Ingredients for cooking beef liver and vegetables

Throw the cubes with corn, gently sprinkle into the salt pieces of speckle, salt and spread on the flour. Add the remaining juniper berries, spices and onion cubes, sour cream and evaporate the brine. Gradually add the hot broth and wave the meat a little.

  • In a frying pan, the vegetable oil is heated and the liver is poured into it.

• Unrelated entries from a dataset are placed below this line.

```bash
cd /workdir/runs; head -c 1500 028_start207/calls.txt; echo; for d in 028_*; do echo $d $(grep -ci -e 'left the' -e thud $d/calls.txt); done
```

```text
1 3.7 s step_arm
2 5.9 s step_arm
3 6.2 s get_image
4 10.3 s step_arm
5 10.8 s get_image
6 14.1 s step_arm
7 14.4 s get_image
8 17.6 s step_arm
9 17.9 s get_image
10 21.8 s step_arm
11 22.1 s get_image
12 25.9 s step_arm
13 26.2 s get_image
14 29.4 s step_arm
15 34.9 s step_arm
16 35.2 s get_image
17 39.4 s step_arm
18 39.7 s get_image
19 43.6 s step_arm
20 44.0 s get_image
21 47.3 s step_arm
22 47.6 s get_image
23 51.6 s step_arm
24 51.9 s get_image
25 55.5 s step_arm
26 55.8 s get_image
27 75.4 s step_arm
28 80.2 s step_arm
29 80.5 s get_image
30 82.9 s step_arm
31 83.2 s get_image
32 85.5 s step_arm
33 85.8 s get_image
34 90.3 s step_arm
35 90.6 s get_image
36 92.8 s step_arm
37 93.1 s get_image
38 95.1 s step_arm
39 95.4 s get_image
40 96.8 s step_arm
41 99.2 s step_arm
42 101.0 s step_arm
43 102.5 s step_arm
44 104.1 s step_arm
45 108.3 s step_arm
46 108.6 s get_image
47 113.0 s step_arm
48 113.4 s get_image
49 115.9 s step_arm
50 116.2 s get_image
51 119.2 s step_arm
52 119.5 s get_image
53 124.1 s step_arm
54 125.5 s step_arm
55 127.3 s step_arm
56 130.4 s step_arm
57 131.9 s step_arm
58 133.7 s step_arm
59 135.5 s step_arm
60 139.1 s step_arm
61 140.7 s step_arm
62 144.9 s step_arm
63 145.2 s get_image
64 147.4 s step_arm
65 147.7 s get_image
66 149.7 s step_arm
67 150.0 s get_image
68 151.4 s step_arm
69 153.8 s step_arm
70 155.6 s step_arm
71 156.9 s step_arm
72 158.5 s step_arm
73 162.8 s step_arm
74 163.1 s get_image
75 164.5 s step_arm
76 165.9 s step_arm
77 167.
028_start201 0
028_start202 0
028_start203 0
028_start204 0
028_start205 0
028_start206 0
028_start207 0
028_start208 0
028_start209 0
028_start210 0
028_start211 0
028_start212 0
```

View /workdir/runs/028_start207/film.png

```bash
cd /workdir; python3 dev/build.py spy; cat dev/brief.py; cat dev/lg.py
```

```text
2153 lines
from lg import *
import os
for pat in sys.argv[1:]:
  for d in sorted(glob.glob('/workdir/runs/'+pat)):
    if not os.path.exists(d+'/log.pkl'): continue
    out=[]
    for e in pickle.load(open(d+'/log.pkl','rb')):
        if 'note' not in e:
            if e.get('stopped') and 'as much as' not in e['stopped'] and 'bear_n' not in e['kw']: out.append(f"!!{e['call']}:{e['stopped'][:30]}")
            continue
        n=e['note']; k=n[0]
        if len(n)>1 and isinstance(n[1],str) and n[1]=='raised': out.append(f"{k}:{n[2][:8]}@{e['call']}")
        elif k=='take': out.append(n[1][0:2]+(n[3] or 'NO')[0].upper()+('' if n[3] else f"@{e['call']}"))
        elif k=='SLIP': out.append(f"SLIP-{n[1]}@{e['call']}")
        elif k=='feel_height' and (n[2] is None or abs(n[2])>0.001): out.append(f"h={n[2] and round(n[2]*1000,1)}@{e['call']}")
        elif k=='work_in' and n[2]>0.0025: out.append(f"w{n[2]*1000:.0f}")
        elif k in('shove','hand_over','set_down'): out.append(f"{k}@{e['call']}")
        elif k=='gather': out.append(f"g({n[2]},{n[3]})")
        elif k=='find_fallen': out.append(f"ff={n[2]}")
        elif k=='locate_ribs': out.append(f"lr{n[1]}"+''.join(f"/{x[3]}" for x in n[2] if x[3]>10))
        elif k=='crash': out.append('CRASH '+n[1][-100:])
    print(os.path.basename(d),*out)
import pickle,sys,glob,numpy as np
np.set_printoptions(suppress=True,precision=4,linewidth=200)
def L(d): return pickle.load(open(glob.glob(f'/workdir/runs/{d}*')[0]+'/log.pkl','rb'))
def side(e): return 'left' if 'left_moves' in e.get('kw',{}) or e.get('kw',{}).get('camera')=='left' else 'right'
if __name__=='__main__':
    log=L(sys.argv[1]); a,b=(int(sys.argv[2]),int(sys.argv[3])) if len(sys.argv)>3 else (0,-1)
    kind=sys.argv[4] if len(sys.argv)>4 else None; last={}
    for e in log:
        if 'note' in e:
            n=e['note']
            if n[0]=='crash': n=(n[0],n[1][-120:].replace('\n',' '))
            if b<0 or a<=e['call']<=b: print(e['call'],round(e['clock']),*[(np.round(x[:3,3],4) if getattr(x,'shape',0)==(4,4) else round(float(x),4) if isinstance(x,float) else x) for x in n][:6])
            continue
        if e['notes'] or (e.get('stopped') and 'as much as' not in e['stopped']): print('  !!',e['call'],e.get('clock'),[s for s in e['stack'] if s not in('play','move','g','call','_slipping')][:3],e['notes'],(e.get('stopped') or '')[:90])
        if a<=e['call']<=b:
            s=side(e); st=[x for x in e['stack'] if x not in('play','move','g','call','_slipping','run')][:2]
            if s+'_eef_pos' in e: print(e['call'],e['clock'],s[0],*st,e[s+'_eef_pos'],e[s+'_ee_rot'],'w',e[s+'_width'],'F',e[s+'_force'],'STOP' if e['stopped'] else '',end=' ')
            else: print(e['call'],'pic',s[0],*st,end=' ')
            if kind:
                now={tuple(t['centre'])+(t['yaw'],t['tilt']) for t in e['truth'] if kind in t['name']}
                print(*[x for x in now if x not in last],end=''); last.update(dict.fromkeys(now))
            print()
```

Fry the pieces for   2-3 minutes.
  • In another frying pan, lettuce and carrots pass.
  • In a small bowl, mix sour cream, black pepper, salt, dried fennel or parsley. Also it is necessary to pour in 1 glass of water or meat broth.
  • Into the center of the frying pan  with a liver pour in flour. If all the moisture has evaporated, you can add a little vegetable oil. Gradually stirring the flour, fry it until light brown.
  • After that, pour the sour mixture into the frying pan.
  • When onions and carrots are fried until golden brown, they also need to be added to the liver.
  • Stew the dish for   10 minutes.

  • As you can see, the recipe is as simple as possible. It will be easy to make it even for those who have never cooked a liver. Best for this recipe is suitable beef liver. But the pork, chicken or rabbit liver will also be delicious.

    Serve with paprika and red wine. Serve as a side dish with rice, noodles, salted potatoes or fresh bread. Finely chop finely chopped onions in fat until golden brown, add marjoram, chopped garlic and liver, which were cut into small cubes, and then saute with a spoon of cream sauce and Maisena.

    Leberstnitzel in creamy sauce

    Dust with flour, stir and add a little water. Add salt, pepper, marjoram and a little soup. Add the vinegar to the vinegar. Salt, pepper and serve immediately. Sprinkle with grated marjoram, dip one side into the flour, quickly fry, pour, boil and season with cream, pepper and salt.

    The best side dish for the liver is rice. But also it will be well combined with pasta and even potatoes. In the frying pan there will be a lot of gravy, which will perfectly shade the garnish. It emphasizes the taste of the liver fresh finely chopped greens.